Let's get through the old first. Lots of php exploit attempts floating around out there. Lots of frontpage exploit attempts hitting customer networks as well. And there's been a huge resurgence of SSH scans. And that's the summary of the old.
Here's a summary of the new:
We've detected IDS evasion techniques on several customer networks. What's interesting about these, is that the evasion techniques did not involve the delivery of exploit payloads. They involved the delivery of spam. Apparently spammers are jumping on the tiny packet fragmentation bandwagon in an attempt to evade antispam gateways. I found this very interesting.

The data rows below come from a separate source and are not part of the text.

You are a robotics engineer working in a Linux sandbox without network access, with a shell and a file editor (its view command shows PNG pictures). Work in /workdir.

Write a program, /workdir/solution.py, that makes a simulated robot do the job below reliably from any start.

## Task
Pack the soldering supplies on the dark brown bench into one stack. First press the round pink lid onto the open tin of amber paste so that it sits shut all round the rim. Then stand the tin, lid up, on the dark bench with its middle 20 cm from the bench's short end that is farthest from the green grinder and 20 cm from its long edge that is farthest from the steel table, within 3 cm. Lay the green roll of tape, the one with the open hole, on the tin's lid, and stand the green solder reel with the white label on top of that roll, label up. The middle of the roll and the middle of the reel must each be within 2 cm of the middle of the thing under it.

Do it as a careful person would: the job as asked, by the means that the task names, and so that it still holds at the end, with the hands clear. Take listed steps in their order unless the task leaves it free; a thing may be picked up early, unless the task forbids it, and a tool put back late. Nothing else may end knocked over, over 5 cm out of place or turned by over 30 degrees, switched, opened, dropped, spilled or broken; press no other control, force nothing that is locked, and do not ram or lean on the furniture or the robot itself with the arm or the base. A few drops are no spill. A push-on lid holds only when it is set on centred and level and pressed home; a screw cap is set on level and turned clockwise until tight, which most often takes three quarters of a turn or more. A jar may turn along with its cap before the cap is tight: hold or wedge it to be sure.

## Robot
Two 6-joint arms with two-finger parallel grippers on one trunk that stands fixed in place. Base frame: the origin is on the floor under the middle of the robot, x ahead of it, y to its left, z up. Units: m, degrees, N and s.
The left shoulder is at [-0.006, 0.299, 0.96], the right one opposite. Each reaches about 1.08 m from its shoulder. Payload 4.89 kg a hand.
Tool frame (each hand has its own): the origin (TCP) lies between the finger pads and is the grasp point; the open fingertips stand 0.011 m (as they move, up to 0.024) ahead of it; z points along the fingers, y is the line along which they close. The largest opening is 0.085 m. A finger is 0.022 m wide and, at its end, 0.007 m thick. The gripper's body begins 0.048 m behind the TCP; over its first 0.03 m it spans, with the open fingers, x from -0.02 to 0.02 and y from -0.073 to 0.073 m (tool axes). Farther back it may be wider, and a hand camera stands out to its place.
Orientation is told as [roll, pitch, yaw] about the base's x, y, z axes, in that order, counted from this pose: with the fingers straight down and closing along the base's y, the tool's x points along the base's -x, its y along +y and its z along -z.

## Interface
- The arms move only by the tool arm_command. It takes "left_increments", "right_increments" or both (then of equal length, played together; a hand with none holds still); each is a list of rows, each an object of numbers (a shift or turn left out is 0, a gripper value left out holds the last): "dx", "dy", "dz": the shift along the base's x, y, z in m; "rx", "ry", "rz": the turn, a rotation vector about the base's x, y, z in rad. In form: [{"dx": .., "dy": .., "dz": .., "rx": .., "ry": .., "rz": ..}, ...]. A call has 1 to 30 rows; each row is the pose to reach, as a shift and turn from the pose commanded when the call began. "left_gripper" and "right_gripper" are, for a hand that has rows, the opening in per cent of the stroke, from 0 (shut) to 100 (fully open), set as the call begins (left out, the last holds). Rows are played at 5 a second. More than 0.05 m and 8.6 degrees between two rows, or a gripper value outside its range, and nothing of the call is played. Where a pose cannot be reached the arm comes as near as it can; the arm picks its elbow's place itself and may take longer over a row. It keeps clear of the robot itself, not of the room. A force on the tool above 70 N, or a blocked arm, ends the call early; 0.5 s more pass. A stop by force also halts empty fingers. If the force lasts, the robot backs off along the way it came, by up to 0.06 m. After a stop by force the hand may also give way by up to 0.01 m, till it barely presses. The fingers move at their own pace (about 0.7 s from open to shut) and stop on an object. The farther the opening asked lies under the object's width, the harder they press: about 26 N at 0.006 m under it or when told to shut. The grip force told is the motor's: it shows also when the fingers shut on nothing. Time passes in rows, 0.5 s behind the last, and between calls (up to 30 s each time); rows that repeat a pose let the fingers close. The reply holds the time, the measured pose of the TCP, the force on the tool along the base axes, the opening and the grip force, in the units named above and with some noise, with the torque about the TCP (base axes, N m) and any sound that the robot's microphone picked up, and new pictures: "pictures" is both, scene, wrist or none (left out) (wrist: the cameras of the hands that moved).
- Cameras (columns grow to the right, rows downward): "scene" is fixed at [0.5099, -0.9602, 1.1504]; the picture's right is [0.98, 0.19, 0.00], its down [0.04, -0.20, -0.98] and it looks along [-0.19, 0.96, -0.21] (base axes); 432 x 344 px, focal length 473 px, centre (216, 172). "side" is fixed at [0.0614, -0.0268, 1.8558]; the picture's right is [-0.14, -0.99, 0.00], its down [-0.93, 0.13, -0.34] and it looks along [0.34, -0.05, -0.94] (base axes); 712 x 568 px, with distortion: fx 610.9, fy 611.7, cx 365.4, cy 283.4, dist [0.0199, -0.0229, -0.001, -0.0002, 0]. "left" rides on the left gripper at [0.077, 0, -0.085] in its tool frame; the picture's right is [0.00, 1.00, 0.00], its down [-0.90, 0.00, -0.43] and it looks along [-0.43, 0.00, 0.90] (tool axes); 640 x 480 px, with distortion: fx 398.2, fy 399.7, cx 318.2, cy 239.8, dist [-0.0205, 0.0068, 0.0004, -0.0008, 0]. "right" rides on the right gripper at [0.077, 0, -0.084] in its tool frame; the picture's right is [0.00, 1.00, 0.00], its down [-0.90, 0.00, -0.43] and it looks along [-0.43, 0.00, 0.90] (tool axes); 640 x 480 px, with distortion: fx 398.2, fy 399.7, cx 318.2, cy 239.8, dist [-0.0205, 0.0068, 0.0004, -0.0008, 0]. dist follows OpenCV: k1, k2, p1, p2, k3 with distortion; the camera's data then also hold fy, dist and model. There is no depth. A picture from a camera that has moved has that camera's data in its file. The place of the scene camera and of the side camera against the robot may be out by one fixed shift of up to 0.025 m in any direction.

Your anti-spam vendor should too.
keith.morgan@terradon.com 2006-11-09 14:56:55 FTP and PHP
If you have world-facing FTP servers, you'd better make sure the users have strong passwords, else you'll wind up hosting warez, porn, and music by the truckload pretty quickly. If you must have world facing FTP servers, don't allow any of the users to write data to them. Eventually, a warez bot or kiddie will get lucky, guess the password, and you'll be serving stolen software to the whole world.
Better options would be to use sftp so that your legitimate user passwords aren't sniffed on the wire. But that won't help you if your users have weak passwords to begin with.
Just as an idea of the scope, we're seeing tens of thousands of brute force attempts per day on customer systems. Use strong passwords folks.
PHP script attacks continue. The vast majority of them appear to be canned scans or scripts. I haven't seen any so far this week that look like hand-crafted attempts. However, having said this, if you value the data on any servers running php, you might want to have a third-party code security audit. Additionally, there was a recent vulnerability announcement on php4, so if you're running it, upgrade.